Pitt Study Could Advance Fight Against Diabetes, Obesity

Researchers crack enzyme code that plays role in glycerol metabolism

Researchers at the University of Pittsburgh School of Medicine have become the first to decipher the three-dimensional structure of a membrane-bound enzyme that plays a crucial role in glycerol metabolism —a discovery that could lead to important advances against obesity, diabetes, and a potential host of other diseases.

Their findings were reported in the March 4 issue of the Proceedings of the National Academy of Sciences.

The sugar-alcohol glycerol is an essential source of energy that is required to help drive cellular respiration. In addition to powering some of the most central reactions of the body, glycerol also provides key precursors needed to regulate fatty acid and sugar metabolism. Figuring out the complex ways that cells break down or produce glycerol and use this vital chemical could be critical to combating obesity, diabetes, and other chronic disorders. Recent findings also have linked glycerol metabolism to cellular processes related to aging, infectivity in certain organisms such as Mycobacterium tuberculosis, and other energy-related illnesses.

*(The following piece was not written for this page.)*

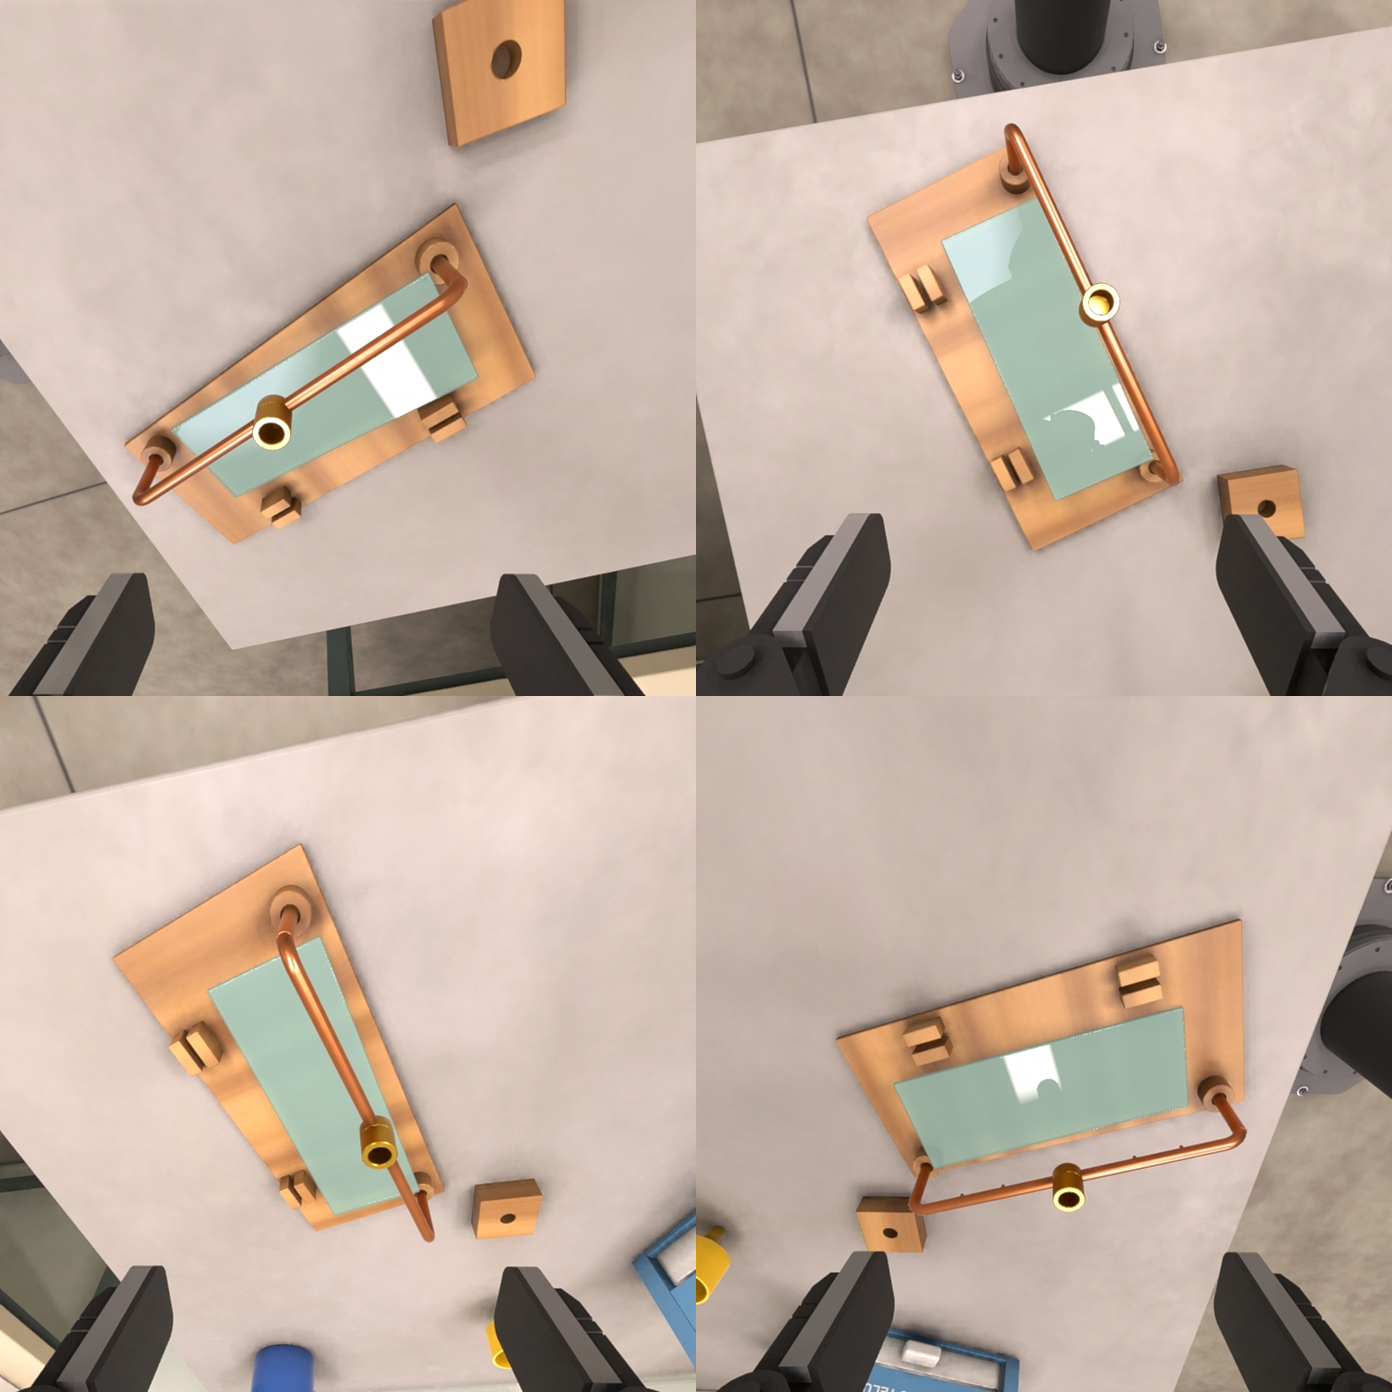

“Everybody wants a golden bullet for obesity, and certainly we need better ways of controlling diabetes,” said Joanne I. Yeh, the study’s senior author and a professor of structural biology at Pitt. “I think that glycerol metabolism will be on the forefront of developing treatments for these diseases and so many others, since it is a pivotal yet underappreciated link among some very important metabolic pathways.”

The protein structure that Yeh’s team solved is a large enzyme called Sn-glycerol-3-phosphate dehydrogenase—known simply as GlpD—found in abundance in the cell membranes of almost all organisms, including humans. GlpD is a monotopic membrane protein, which means that although it is embedded partially in the cell membrane, the protein does not span the entire membrane to the interior of the cell. As a result, it is technically challenging to produce enough highly purified and active protein to obtain clear, relevant information about the enzyme’s atomic structure. This study marks the highest resolution structure of a monotopic membrane protein that scientists have solved to date, one of only a handful of structures of this important class of membrane proteins that have been determined.

“These findings and data help to fill an important scientific and technical gap in the structural field. They also present new information and ideas about how the enzyme works and the importance of the cell membrane in stabilizing the enzyme and in processes related to energy production,” said Yeh, who published the paper with postdoctoral research associate Unmesh N. Chinte and research assistant professor Shoucheng Du, both in Pitt’s Department of Structural Biology.

Studying the proteins and enzymes involved in oxidative and glycerol metabolism as well as characterizing their structures, functions, and regulatory relationships has been a major research focus of Yeh’s lab. It took Yeh and her colleagues only three months—an unusually short time—to decipher the set of 3-D structures of GlpD isolated from E. coli bacteria, thanks to other methodologies they developed in earlier studies.

With the GlpD structure in hand, Yeh’s team is already examining how mutating, or changing, certain amino acids in the enzyme affects its function and fold. These studies target the roles that these specific amino acids play in enzymatic function and regulation of activity. These questions are important because glycerol metabolism is a key link between sugar and fatty acid metabolism. The Pitt group also has determined the atomic resolution structures of other enzymes involved in mediating glycerol and oxidative metabolism. In all, these structural results provide some of the first three-dimensional views of these highly important proteins and enzymes.

The study was funded by the National Institutes of Health. A link to the online paper is available at www.pnas.org/cgi/reprint/0712331105v1.